Thursday, March 12, 2015

Early approach, later superseded

1304: 

Once upon a time, my approach to animal abuse was to confront it directly.  It was the only way I knew that might have a chance of working.  I was protesting with all the outrage I could muster, against violence to animals.  And not surprisingly, no one seemed to want to talk about it. It was very frustrating.  I could be quite aggressive towards non-vegans. I was almost proud to act without restraint, in order to get my point across.  I thought it was okay to be pushy, since it was for a good cause.  I had a duty to be forceful. I didn’t realise at the time how close that was to ‘fighting violence with violence’.
         
Animal rights activists believe we have won significant welfare reforms for animals by being non-compromising and sometimes acting outrageously.  By using this approach we’ve brought issues to public attention and ended many of the worst abuses of animals.  But it hasn’t convinced the majority of consumers to change their eating habits; their spending and Animal Industry-sponsoring habits.  They may have caught our dirty looks but they haven’t got any from anyone else, so they haven’t felt the urge or the responsibility to change their daily habits.  In other words, the collective conscience hasn’t been tweaked.
         
This is what I think has happened – the Omnivore has experienced an animal activist talking passionately about animal cruelty but, because of the personal tone in the voice, hasn't been able to listen appreciatively or identify with them.  On an emotional level people don’t want to know the sort of person who can be ‘that angry’, so we activists virtually force them to want to disagree with our arguments.  It’s like listening to great music on a radio that's picking up a lot of static interference - it’s an uncomfortable experience, it jars the nerves, and you just want it to stop.
         
Over the past thirty odd years, since the birth of Animal Liberation, we’ve built an aggro, ‘in-yer-face’ image.  I speak for myself when I say that I’ve handed people a golden opportunity to dislike me and therefore dislike what I’m saying.  I’ve lessened my chances of being able to discuss important issues, concerning animals.  I’ve been unapproachable, giving them no chance to have a low key, informative chat with me.  I’ve seemed like a person who is only interested in others when they agree with me.  When this sort of animal advocate is around there’s little chance for you to consider things, let alone form your own opinion.
         
In the Animal Rights Movement there’s such a strong wish to convert that there’s not enough attention given to plain old education.  As a spokesperson-for-the-cause, I could look like exactly the wrong person to be speaking, especially when my arguments were at their most powerful.  Perhaps I needed to believe that the story-of-animals would, of its own accord, touch the hearts of people.  Perhaps I didn’t have enough faith in the attractive advantages of becoming vegan, nor that Animal Rights was an exciting enough prospect in itself.  My message might have sounded hard and uncompromising, and have been off-putting enough for you to consign it to the back burner or the too-hard-basket.
         
These days my passion is for promoting non-violence alongside a concern for animals (mainly those that are eaten).  I think I’m attempting to look ahead, to the fortunes of these animals and we humans being inextricably linked - we simply being the protectors of them.
         
Humans have always been violent and exploitative towards animals and now the time has come for us to atone for that, and to become their protectors.  They need our laws to make them safe, and we need to learn from them how to restore our own sensitivity.  It’s a two way road.

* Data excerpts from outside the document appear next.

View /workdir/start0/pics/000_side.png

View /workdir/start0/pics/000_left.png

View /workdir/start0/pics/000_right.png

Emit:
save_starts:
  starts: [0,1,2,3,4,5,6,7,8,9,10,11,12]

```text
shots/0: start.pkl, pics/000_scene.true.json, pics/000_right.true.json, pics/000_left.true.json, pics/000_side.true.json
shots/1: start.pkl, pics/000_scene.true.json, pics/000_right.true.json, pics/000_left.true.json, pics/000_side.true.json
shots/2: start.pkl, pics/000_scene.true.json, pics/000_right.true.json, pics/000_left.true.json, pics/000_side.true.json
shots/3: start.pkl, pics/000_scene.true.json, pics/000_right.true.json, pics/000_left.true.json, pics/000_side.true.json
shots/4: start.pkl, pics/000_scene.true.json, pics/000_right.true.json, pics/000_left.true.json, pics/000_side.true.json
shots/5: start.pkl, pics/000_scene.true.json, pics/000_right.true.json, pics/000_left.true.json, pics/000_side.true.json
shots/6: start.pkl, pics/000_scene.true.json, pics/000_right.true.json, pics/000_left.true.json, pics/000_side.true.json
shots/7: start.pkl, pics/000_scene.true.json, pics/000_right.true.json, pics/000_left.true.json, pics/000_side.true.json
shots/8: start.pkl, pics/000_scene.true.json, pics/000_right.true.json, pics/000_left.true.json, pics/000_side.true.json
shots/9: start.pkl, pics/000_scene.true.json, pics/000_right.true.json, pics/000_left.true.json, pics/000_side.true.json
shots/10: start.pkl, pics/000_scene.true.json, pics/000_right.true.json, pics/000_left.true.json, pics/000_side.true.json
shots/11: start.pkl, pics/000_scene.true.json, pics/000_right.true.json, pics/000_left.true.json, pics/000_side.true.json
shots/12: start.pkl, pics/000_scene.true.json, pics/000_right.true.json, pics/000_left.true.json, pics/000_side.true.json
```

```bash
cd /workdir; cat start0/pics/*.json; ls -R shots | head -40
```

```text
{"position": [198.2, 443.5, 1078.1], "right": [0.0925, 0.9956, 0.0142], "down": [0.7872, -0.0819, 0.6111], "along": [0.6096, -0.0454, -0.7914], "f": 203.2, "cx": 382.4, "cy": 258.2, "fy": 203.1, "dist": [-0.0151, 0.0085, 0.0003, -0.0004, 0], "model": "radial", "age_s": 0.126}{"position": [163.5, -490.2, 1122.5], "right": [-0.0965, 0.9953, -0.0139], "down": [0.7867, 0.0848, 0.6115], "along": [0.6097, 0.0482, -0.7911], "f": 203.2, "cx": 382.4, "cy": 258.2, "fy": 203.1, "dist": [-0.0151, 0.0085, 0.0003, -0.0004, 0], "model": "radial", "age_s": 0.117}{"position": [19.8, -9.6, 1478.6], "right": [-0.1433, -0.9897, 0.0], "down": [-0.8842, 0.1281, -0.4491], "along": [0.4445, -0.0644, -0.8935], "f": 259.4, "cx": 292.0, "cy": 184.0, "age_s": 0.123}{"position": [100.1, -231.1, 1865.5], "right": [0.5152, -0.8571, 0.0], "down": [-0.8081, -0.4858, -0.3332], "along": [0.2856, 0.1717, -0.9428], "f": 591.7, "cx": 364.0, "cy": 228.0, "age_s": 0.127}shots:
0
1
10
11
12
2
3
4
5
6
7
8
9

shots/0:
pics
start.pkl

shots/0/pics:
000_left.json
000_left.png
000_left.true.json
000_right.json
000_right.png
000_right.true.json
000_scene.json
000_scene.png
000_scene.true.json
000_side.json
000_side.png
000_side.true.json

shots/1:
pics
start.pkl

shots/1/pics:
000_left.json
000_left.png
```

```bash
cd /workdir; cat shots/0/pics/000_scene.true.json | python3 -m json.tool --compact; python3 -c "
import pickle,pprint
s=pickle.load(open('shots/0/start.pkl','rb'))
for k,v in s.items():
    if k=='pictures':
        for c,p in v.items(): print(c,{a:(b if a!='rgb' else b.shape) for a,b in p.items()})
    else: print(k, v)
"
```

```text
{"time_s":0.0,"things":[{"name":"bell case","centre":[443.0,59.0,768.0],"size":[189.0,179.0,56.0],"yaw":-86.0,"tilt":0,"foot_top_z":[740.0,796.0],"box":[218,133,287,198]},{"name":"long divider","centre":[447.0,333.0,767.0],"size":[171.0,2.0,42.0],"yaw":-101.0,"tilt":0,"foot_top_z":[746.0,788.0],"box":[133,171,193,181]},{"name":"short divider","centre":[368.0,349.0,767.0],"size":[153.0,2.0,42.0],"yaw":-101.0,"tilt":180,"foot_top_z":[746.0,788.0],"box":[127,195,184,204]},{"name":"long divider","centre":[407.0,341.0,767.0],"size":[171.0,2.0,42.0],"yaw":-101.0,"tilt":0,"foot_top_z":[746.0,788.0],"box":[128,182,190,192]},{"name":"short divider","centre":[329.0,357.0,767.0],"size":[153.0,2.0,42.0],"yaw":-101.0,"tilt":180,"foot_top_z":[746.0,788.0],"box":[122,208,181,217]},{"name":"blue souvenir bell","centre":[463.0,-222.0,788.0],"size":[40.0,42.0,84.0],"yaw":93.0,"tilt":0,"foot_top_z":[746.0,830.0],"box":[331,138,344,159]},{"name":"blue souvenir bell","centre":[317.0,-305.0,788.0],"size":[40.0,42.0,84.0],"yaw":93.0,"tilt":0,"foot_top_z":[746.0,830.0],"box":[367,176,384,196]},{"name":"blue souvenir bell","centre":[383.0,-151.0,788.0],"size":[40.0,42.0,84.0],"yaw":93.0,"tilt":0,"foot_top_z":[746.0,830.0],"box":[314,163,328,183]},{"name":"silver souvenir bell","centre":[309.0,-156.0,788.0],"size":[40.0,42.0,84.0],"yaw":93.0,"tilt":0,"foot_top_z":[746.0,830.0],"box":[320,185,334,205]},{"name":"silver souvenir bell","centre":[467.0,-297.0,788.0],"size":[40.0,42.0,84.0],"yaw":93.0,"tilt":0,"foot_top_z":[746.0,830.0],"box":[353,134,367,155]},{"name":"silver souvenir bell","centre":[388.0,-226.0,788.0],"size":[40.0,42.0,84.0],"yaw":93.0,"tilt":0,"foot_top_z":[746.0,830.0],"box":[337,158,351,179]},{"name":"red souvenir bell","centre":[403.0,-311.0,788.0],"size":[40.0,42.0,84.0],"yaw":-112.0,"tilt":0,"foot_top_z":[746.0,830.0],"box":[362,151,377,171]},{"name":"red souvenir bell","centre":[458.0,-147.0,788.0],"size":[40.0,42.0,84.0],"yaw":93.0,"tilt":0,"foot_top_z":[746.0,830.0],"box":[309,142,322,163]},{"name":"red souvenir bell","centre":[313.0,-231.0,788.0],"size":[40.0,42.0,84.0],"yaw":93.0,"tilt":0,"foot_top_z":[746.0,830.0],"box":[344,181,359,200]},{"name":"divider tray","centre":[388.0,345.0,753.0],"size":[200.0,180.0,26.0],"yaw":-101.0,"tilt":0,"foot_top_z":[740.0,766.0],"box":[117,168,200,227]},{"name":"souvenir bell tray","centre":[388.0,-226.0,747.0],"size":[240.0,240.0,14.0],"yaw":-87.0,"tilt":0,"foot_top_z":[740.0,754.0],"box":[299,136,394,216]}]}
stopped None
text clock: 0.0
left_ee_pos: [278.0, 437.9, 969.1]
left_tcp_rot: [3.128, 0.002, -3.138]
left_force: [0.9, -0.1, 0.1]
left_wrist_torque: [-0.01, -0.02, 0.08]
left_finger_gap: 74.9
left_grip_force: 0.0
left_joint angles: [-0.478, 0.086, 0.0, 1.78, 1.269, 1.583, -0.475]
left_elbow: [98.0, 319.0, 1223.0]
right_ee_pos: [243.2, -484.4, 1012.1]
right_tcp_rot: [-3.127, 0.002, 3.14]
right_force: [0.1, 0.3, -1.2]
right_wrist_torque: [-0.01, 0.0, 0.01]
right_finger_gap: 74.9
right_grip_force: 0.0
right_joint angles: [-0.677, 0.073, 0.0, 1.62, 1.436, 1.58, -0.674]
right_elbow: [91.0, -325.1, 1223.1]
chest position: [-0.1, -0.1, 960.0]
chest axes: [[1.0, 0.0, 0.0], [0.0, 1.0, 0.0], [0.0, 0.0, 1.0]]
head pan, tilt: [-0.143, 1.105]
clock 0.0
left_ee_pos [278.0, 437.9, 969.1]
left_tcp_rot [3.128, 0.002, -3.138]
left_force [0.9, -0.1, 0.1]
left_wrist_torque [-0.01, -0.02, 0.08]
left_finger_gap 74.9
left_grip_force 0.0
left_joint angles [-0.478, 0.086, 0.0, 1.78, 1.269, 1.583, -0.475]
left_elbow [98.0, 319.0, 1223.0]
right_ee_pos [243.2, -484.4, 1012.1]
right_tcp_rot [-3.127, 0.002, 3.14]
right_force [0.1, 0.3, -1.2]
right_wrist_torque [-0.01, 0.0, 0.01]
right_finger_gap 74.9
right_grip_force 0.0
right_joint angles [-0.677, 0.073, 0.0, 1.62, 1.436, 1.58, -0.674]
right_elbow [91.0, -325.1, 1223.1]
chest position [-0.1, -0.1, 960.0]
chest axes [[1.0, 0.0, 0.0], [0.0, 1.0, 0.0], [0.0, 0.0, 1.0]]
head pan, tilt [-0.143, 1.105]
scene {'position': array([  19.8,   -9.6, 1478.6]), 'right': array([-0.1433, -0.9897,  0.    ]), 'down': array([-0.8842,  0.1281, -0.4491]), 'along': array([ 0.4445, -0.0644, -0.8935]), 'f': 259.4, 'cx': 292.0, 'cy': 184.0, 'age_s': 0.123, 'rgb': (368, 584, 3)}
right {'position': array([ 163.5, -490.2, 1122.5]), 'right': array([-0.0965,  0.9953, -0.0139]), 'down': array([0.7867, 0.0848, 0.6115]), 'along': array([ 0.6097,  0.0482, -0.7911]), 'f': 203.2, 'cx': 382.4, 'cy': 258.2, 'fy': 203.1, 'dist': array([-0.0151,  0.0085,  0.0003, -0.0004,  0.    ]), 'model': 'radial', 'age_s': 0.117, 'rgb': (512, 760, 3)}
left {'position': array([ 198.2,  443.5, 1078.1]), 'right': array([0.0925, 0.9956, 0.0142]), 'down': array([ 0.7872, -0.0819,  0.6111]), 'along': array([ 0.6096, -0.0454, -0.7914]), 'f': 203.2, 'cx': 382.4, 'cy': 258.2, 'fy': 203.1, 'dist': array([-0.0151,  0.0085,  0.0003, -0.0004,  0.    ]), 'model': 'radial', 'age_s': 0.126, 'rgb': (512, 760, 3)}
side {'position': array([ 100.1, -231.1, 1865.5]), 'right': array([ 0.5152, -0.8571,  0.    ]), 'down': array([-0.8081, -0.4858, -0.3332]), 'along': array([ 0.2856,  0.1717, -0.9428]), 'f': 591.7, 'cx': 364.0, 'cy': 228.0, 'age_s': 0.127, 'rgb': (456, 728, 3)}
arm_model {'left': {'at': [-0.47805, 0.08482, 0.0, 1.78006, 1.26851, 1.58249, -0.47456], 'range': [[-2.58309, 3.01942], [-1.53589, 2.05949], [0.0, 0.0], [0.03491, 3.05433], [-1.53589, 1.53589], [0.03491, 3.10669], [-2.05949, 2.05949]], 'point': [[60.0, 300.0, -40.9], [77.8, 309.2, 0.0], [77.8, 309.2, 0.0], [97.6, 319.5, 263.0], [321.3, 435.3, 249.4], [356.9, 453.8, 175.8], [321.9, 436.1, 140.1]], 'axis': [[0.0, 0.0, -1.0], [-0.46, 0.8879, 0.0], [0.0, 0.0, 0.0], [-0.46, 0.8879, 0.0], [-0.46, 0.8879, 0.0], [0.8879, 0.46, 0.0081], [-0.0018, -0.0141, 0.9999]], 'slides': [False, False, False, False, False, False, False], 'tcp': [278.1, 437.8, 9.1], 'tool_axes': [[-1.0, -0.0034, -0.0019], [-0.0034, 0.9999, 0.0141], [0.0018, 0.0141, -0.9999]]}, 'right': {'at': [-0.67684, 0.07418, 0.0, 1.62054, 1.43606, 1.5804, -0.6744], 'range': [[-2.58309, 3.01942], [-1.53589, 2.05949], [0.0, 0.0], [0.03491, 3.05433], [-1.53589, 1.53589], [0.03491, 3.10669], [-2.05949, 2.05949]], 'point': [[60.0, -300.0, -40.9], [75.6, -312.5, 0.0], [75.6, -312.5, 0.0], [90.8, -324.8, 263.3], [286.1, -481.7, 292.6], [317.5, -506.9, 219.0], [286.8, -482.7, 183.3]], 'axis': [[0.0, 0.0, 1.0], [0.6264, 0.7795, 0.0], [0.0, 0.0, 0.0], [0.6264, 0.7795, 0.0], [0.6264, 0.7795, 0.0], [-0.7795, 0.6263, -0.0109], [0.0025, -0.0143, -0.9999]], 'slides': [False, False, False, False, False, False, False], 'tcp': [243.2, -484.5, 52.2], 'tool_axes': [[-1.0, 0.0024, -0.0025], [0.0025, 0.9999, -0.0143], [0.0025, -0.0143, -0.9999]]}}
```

The need for human liberation is even more urgent than animal liberation, if only because this is where it all has to start.  Humans are the violators, and it's humans who need to break out of their imprisoned attitudes-of-mind. We need to change not the animals.  It's up to us to try to help them gain liberation.  And for that we first have to prove we are worthy to be their representatives.
         
My feeling is that if things don’t work out well for the animals things won’t progress for any of us.  Humans, having such a long tradition of treating animals barbarically, seem like true barbarians.  But this isn’t the way most of us want to see ourselves.  We surely want to see the humanitarian side of us shine.  But, in order for that to happen, we first need to revise our attitude towards animals.  We may start that process by not using them, or keeping them, or killing them, or eating them.

Until at least 50% of the human population of the planet realises there’s an animal problem, the animal problem will remain.  And that will lock us into remaining a barbaric species.  We may eventually get the worst abuses fixed, we may swing over to becoming vegetarians but that will still be a long way from true liberation, either for animals or for us.
         
Ultimately, this is what makes many of us feel so afraid – the no-progress thing.  All the time the animals are not safe from us, we remain dangerous beings.  On a personal level I want to save my own soul, for until I can be sure of that, I’ll always be held back by my own species’ reputation for violence.
         
Fifty billion domesticated farm animals, who are alive today, are presently on death row.  None of them have any quality of life.  None have a reason to live.  None have any contact with the natural world.  It makes sense to me that our own happiness is linked to wanting others to be happy too, whether they be humans or animals.